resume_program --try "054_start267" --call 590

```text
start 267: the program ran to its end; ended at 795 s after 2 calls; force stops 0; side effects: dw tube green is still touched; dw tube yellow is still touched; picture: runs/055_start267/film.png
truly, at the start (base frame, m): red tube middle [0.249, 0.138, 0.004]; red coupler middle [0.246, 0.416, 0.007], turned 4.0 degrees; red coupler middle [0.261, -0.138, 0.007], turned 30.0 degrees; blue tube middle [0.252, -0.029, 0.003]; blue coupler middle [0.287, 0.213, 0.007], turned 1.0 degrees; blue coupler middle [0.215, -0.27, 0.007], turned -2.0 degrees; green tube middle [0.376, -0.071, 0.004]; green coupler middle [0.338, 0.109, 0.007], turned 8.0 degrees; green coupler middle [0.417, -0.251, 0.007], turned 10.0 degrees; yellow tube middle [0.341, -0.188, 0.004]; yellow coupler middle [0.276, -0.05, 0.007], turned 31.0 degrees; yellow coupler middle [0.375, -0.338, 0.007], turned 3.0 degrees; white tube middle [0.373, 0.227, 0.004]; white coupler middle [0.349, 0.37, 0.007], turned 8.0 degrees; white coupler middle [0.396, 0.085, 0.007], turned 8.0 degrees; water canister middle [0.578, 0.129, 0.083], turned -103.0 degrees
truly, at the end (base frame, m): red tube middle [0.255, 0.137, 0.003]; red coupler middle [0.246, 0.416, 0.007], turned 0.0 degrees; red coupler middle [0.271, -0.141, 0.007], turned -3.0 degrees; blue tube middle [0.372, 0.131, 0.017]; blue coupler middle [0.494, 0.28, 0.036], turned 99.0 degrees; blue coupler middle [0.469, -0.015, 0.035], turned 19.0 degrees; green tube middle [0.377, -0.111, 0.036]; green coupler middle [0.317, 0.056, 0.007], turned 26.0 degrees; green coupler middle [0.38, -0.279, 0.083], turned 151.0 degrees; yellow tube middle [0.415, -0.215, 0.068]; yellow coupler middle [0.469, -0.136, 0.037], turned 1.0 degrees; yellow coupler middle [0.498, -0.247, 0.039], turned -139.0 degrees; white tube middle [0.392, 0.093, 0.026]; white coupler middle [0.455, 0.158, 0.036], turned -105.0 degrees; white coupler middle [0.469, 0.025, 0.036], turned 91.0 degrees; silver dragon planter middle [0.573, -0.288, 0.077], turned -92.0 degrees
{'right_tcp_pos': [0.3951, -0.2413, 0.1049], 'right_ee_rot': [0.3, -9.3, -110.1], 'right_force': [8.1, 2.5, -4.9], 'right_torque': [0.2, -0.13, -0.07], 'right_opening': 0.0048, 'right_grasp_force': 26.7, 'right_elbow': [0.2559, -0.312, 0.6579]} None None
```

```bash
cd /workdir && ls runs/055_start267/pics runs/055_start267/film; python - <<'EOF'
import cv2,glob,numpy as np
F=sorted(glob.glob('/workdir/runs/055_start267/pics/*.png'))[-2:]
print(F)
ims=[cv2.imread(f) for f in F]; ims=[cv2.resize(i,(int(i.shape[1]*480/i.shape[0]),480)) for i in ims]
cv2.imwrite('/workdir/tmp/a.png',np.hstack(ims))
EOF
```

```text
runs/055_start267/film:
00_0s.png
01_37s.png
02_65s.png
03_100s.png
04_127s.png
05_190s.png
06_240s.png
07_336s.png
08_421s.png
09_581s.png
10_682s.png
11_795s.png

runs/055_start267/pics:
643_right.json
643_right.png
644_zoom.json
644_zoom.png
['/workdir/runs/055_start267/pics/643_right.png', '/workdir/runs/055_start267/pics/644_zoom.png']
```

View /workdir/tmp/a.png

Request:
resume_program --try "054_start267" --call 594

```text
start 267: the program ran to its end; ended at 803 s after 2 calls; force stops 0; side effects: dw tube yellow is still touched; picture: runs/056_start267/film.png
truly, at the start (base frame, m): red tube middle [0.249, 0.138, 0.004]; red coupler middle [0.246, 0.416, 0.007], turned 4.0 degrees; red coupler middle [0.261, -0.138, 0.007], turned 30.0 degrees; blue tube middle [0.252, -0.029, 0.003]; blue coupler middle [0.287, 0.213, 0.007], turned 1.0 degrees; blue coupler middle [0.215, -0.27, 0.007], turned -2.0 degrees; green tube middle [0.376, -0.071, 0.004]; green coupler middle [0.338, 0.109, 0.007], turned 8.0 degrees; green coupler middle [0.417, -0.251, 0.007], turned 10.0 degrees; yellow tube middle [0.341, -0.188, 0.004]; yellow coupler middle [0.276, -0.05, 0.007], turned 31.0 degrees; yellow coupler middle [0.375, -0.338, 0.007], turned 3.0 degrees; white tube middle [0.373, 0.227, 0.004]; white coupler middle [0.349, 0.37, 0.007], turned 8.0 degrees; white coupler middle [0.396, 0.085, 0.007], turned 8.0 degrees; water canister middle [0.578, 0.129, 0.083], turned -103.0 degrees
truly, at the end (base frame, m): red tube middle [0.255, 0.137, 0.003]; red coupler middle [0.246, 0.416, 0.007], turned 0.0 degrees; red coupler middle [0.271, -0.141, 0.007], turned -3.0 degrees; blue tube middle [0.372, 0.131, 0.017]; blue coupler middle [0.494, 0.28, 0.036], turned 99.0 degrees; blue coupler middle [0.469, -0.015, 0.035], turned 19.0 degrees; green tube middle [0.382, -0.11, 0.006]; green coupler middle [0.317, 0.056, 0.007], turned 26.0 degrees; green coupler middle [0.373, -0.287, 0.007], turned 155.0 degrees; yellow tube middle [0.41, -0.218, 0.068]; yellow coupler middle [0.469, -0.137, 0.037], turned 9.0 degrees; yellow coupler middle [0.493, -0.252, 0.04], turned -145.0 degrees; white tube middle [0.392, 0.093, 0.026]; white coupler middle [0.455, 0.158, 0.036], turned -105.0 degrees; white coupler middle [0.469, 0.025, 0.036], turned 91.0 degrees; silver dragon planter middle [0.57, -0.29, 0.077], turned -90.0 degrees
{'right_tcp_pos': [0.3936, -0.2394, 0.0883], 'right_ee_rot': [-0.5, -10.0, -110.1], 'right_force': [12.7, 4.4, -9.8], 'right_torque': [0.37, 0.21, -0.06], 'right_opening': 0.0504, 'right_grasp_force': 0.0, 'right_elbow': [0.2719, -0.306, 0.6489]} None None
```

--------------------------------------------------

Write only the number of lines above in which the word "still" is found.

2